Terkait demonstrasi beberapa bulan lalu yakni pada bulan Desember tepatnya tanggal 23-24, Menristekdikti Nasir memberi ancaman terhadap rektor berupa pemberian SP hingga diberhentikan jika kedapatan memberikan izin untuk demonstrasi. Hal ini berdasarkan Peraturan Menristekdikti Nomor 19 Tahun 2019. Dengan adanya peraturan yang dibuat seperti itu, rektor menjadi tidak bisa berkutik.
Bagi rektor yang memang berkoalisi dengan pemerintah, tentu dengan senang hati mengiyakan peraturan tersebut, namun bagi rektor yang tidak setuju dengan peraturan tersebut juga tidak bisa berbuat banyak sebab pemerintah bisa kapan saja memberhentikan para rektor yang dianggap tidak patuh. Dalam peraturan Menristekdikti Nomor 1 tahun 2015 disebutkan bahwa Menristekdikti memiliki 35% hak suara dalam pemilihan rektor PTN dan juga punya kuasa untuk membatalkan pemilihan rektor. Alhasil, bukan hal yang mustahil jika pemerintah bisa membendung kritik dan gerakan mahasiswa dengan cara menekan rektor.

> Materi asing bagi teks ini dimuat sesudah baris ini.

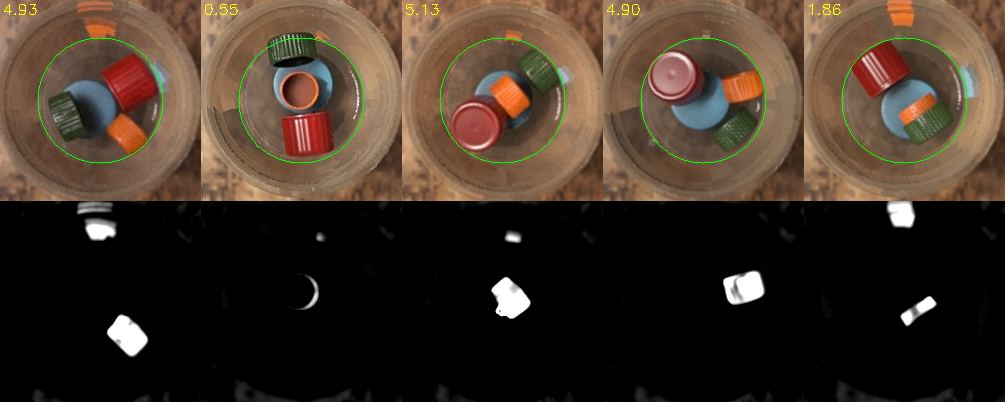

Memang, jika dilihat dari segi payung hukum rektor tidak bisa berbuat banyak dalam membuat kebijakan yang berpihak pada mahasiswa, karena kapan saja bisa ditekan oleh pihak penguasa sesuai kepentingannya. Tetapi, selayakanya seorang rektor yang tugasnya memberikan pelayanan kepada mahasiswa, apakah tidak bisa memperjuangkan aspirasi dan keinginan hati dari anak-anaknya ? Padahal sejatinya kemajuan dan perubahan suatu bangsa itu ada di tangan pemuda.
Pemudalah sebagai pengawas, agent of control terhadap kebijakan-kebijakan yang dikeluarkan penguasa. Pemuda yang menilai apakah kebijakan-kebijakan tersebut sesuai dengan apa yang dibutuhkan oleh masyarakat atau malah sebaliknya, menguntungkan pihak penguasa dan merugikan masyarakat.